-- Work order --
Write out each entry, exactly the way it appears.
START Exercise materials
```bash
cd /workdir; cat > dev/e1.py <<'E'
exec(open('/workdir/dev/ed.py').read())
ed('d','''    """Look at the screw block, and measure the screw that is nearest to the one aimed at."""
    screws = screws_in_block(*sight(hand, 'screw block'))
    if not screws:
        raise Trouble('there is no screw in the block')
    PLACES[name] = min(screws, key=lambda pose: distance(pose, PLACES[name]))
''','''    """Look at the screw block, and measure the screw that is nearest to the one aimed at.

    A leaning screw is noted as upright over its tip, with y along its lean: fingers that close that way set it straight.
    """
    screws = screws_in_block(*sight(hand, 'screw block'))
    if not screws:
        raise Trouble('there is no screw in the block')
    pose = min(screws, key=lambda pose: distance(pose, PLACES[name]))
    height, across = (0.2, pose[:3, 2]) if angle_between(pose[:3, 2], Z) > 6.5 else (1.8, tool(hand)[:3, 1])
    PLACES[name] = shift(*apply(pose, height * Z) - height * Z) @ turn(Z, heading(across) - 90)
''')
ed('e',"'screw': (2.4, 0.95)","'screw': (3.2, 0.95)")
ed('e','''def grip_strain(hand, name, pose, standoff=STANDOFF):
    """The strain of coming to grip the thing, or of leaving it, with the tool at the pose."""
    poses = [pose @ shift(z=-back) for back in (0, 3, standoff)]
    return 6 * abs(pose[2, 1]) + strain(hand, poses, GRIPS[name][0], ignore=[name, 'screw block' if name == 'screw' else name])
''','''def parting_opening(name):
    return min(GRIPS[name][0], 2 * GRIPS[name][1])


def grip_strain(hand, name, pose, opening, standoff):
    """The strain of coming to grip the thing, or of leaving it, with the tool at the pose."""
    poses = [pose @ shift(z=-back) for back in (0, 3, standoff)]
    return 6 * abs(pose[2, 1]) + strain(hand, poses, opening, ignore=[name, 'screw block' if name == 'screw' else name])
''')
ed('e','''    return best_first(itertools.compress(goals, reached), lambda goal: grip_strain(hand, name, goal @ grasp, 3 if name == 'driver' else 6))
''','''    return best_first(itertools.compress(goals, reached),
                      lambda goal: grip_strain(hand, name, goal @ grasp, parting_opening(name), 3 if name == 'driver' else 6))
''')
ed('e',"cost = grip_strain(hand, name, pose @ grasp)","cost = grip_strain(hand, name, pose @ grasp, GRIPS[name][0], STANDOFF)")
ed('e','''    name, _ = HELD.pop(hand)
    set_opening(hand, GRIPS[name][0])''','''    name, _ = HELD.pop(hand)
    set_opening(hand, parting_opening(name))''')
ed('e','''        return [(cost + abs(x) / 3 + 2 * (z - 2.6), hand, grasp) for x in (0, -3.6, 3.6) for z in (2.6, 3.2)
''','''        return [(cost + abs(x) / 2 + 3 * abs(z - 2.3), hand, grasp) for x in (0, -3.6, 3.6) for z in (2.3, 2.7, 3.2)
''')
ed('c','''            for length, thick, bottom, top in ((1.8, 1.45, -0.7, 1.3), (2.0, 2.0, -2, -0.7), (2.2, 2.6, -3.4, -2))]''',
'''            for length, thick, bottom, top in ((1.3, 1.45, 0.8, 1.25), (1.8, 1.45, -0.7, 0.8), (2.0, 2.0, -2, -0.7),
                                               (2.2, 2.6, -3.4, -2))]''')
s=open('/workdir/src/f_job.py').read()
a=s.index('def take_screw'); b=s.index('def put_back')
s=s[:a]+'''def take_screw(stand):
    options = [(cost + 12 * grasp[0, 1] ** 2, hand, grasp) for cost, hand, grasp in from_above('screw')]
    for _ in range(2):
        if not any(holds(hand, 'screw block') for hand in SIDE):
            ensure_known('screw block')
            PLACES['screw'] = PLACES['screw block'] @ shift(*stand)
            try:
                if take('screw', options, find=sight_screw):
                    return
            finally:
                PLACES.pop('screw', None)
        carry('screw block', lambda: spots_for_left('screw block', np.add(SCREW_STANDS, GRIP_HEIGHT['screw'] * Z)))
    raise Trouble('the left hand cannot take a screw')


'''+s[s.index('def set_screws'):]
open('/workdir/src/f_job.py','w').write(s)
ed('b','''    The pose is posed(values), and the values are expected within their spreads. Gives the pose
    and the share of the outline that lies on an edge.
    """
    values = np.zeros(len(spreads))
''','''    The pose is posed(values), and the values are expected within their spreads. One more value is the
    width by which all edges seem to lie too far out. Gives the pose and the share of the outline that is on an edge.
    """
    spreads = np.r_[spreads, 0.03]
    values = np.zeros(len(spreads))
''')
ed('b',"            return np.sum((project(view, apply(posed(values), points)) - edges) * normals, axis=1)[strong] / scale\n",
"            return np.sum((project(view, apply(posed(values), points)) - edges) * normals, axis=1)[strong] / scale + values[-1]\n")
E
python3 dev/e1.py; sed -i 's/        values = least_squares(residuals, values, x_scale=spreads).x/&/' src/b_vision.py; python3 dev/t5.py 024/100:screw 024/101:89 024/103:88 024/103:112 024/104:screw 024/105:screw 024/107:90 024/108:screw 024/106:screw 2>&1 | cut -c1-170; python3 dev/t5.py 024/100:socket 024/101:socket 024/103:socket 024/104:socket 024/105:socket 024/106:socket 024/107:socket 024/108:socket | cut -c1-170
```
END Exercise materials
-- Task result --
```bash
cd /workdir; cat > dev/e1.py <<'E'
exec(open('/workdir/dev/ed.py').read())
ed('d','''    """Look at the screw block, and measure the screw that is nearest to the one aimed at."""
    screws = screws_in_block(*sight(hand, 'screw block'))
    if not screws:
        raise Trouble('there is no screw in the block')
    PLACES[name] = min(screws, key=lambda pose: distance(pose, PLACES[name]))
''','''    """Look at the screw block, and measure the screw that is nearest to the one aimed at.

    A leaning screw is noted as upright over its tip, with y along its lean: fingers that close that way set it straight.
    """
    screws = screws_in_block(*sight(hand, 'screw block'))
    if not screws:
        raise Trouble('there is no screw in the block')
    pose = min(screws, key=lambda pose: distance(pose, PLACES[name]))
    height, across = (0.2, pose[:3, 2]) if angle_between(pose[:3, 2], Z) > 6.5 else (1.8, tool(hand)[:3, 1])
    PLACES[name] = shift(*apply(pose, height * Z) - height * Z) @ turn(Z, heading(across) - 90)
''')
ed('e',"'screw': (2.4, 0.95)","'screw': (3.2, 0.95)")
ed('e','''def grip_strain(hand, name, pose, standoff=STANDOFF):
    """The strain of coming to grip the thing, or of leaving it, with the tool at the pose."""
    poses = [pose @ shift(z=-back) for back in (0, 3, standoff)]
    return 6 * abs(pose[2, 1]) + strain(hand, poses, GRIPS[name][0], ignore=[name, 'screw block' if name == 'screw' else name])
''','''def parting_opening(name):
    return min(GRIPS[name][0], 2 * GRIPS[name][1])


def grip_strain(hand, name, pose, opening, standoff):
    """The strain of coming to grip the thing, or of leaving it, with the tool at the pose."""
    poses = [pose @ shift(z=-back) for back in (0, 3, standoff)]
    return 6 * abs(pose[2, 1]) + strain(hand, poses, opening, ignore=[name, 'screw block' if name == 'screw' else name])
''')
ed('e','''    return best_first(itertools.compress(goals, reached), lambda goal: grip_strain(hand, name, goal @ grasp, 3 if name == 'driver' else 6))
''','''    return best_first(itertools.compress(goals, reached),
                      lambda goal: grip_strain(hand, name, goal @ grasp, parting_opening(name), 3 if name == 'driver' else 6))
''')
ed('e',"cost = grip_strain(hand, name, pose @ grasp)","cost = grip_strain(hand, name, pose @ grasp, GRIPS[name][0], STANDOFF)")
ed('e','''    name, _ = HELD.pop(hand)
    set_opening(hand, GRIPS[name][0])''','''    name, _ = HELD.pop(hand)
    set_opening(hand, parting_opening(name))''')
ed('e','''        return [(cost + abs(x) / 3 + 2 * (z - 2.6), hand, grasp) for x in (0, -3.6, 3.6) for z in (2.6, 3.2)
''','''        return [(cost + abs(x) / 2 + 3 * abs(z - 2.3), hand, grasp) for x in (0, -3.6, 3.6) for z in (2.3, 2.7, 3.2)
''')
ed('c','''            for length, thick, bottom, top in ((1.8, 1.45, -0.7, 1.3), (2.0, 2.0, -2, -0.7), (2.2, 2.6, -3.4, -2))]''',
'''            for length, thick, bottom, top in ((1.3, 1.45, 0.8, 1.25), (1.8, 1.45, -0.7, 0.8), (2.0, 2.0, -2, -0.7),
                                               (2.2, 2.6, -3.4, -2))]''')
s=open('/workdir/src/f_job.py').read()
a=s.index('def take_screw'); b=s.index('def put_back')
s=s[:a]+'''def take_screw(stand):
    options = [(cost + 12 * grasp[0, 1] ** 2, hand, grasp) for cost, hand, grasp in from_above('screw')]
    for _ in range(2):
        if not any(holds(hand, 'screw block') for hand in SIDE):
            ensure_known('screw block')
            PLACES['screw'] = PLACES['screw block'] @ shift(*stand)
            try:
                if take('screw', options, find=sight_screw):
                    return
            finally:
                PLACES.pop('screw', None)
        carry('screw block', lambda: spots_for_left('screw block', np.add(SCREW_STANDS, GRIP_HEIGHT['screw'] * Z)))
    raise Trouble('the left hand cannot take a screw')


'''+s[s.index('def set_screws'):]
open('/workdir/src/f_job.py','w').write(s)
ed('b','''    The pose is posed(values), and the values are expected within their spreads. Gives the pose
    and the share of the outline that lies on an edge.
    """
    values = np.zeros(len(spreads))
''','''    The pose is posed(values), and the values are expected within their spreads. One more value is the
    width by which all edges seem to lie too far out. Gives the pose and the share of the outline that is on an edge.
    """
    spreads = np.r_[spreads, 0.03]
    values = np.zeros(len(spreads))
''')
ed('b',"            return np.sum((project(view, apply(posed(values), points)) - edges) * normals, axis=1)[strong] / scale\n",
"            return np.sum((project(view, apply(posed(values), points)) - edges) * normals, axis=1)[strong] / scale + values[-1]\n")
E
python3 dev/e1.py; sed -i 's/        values = least_squares(residuals, values, x_scale=spreads).x/&/' src/b_vision.py; python3 dev/t5.py 024/100:screw 024/101:89 024/103:88 024/103:112 024/104:screw 024/105:screw 024/107:90 024/108:screw 024/106:screw 2>&1 | cut -c1-170; python3 dev/t5.py 024/100:socket 024/101:socket 024/103:socket 024/104:socket 024/105:socket 024/106:socket 024/107:socket 024/108:socket | cut -c1-170
```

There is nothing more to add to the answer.